Отношения матери и сына в «Чайке» можно прочитывать как сыновнюю ревность, тем более, что сам Треплев постоянно подчеркивает свою неприязнь к Тригорину, творческую и личную.
Можно, но имеет ли под собой основание такой взгляд на материнско-сыновние отношения не с точки зрения фрейдизма, но исходя из логики развития чеховских сюжетов на подобную тему?
Если под этим углом зрения попытаться перечитать многотомное собрание сочинений Чехова: юмористику, рассказы, повести, драматургию, то картина предстанет поистине удивительная. За несколькими исключениями (например, равнодушный к своей матери лакей Яша в «Вишнёвом саде», Аксинья в повести «В овраге»), родители виновны перед своими детьми – в себялюбии, немилосердии, сердечной глухоте. Мисаил и Клеопатра Полозневы и их жестоковыйный отец-архитектор в «Моей жизни», Соня и красноречивый профессор Серебряков, отец Лаптева в повести «Три года», Орлов и его маленькая дочь в «Рассказе неизвестного человека», Раневская и Варя с Аней в «Вишнёвом саде», родители Сарры в «Иванове».
Более того, в контексте одного произведения тема родительского равнодушия начинает двоиться, троиться, множиться. Лишенные родительского тепла, чеховские герои не ощущают близости к своим детям или теряют их. Умерший ребенок Нины и Тригорина, ненужный матери ребенок Маши.
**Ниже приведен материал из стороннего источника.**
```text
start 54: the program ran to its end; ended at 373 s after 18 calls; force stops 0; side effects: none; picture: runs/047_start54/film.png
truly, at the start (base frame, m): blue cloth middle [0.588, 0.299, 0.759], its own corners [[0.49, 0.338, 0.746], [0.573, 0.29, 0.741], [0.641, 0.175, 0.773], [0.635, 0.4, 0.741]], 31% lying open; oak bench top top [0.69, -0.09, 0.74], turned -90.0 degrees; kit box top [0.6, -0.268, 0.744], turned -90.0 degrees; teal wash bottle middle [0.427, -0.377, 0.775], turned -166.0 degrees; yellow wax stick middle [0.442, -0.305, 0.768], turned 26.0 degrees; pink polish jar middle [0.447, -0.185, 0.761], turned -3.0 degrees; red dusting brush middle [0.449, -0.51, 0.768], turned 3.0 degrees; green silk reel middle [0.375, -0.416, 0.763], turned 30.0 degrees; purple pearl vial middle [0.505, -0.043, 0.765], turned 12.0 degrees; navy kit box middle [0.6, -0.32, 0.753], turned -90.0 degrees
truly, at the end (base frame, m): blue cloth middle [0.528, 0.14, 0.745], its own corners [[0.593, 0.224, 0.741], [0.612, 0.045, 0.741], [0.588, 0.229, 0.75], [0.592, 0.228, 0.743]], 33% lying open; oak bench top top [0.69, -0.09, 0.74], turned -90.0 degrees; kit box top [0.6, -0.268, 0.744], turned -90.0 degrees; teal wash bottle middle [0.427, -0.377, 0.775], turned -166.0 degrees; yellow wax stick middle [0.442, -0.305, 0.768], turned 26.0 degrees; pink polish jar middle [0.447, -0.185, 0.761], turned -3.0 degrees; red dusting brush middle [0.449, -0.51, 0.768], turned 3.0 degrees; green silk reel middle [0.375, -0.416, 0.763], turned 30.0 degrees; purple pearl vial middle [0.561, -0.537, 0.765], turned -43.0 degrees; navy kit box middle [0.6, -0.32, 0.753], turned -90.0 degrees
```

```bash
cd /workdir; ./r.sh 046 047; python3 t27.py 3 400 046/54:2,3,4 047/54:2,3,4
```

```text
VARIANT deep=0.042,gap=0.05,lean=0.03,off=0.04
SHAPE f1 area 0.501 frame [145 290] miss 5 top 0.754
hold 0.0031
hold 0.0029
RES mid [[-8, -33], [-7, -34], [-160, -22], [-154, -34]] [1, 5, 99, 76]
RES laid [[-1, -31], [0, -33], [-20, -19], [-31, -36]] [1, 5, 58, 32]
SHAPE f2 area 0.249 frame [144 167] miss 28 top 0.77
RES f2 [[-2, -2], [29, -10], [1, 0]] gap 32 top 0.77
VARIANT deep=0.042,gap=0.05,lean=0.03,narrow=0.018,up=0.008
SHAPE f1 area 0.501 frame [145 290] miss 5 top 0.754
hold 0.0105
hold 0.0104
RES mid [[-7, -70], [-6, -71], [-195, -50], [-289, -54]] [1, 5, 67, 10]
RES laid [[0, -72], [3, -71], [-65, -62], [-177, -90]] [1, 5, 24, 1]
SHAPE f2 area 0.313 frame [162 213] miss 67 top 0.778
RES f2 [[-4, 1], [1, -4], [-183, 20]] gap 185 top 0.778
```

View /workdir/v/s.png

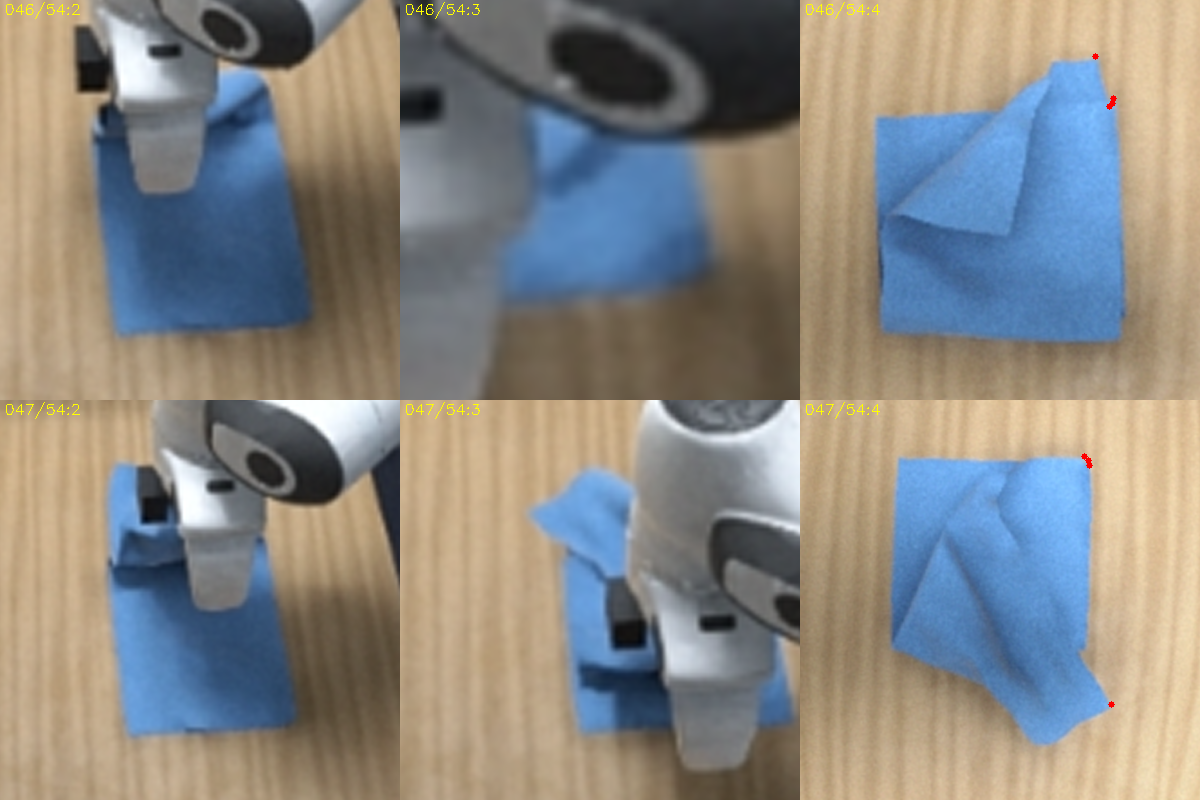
В первой редакции комедии, позднее измененной, выяснялось, что Маша является дочерью доктора Дорна. От этого намерения в окончательном варианте остался лишь намек автора. Именно к Дорну обращается Маша с признанием: «Я не люблю своего отца… но к вам лежит мое сердце. Почему-то я всею душой чувствую, что вы мне близки».
Маша, Заречная, Треплев, «ребёночек» Маши и Медведенко – каждый из них невольно «обвиняет» своих родителей, даже своим существованием.
Недостаток любви отца и матери, искажающий часть существа взрослого человека – наверно, эту важнейшую для биографии Чехова тему высвечивают перипетии взаимоотношений персонажей комедии.
Загадочная пьеса о Мировой душе предполагает множество толкований, начиная от Библии, идей из области философии и религии, произведений предшественников и современников писателя, особенно символистов, что вполне закономерно. Многие гипотезы верны, но, кажется, верны в той мере, в какой вода отражает всё, что оказывается над её поверхностью. Быть может, пьесу о Мировой душе вообще нельзя рассматривать как художественное произведение, сколь бы ни была она полна символов и аллюзий.
Не относиться ли к этой мистерии так, как относятся к сновидениям, галлюцинациям или видениям? Их можно пытаться истолковать, понять их скрытые символы, но вряд ли к ним можно подходить исключительно с точки зрения историка литературы, компаративиста, знатока философии.
О сновидении или видении нельзя спросить: «Талантливо ли это… (увидено? услышано? прочувствовано?). Не об этом ли говорит сам автор пьесы о Мировой душе: «Надо изображать жизнь не такою, как она есть, и не такою, как должна быть, а такою, как она представляется в мечтах». Мечты и видения Треплева потому и смогли взволновать доктора Дорна: «свежо, наивно…», что любая мечта или видение человека, искреннего и наделенного воображением, не могут не вызвать отклика.
«В произведении должна быть ясная, определенная мысль. Вы должны знать, для чего пишете, иначе, если пойдете по этой живописной дороге без определенной цели, то вы заблудитесь и ваш талант погубит вас», – обращается к Треплеву Дорн. Чаше всего это прочитывается как совет человека, симпатизирующего Треплеву, или как реплика персонажа, интуитивно чуткого к природе творчества, природе искусства.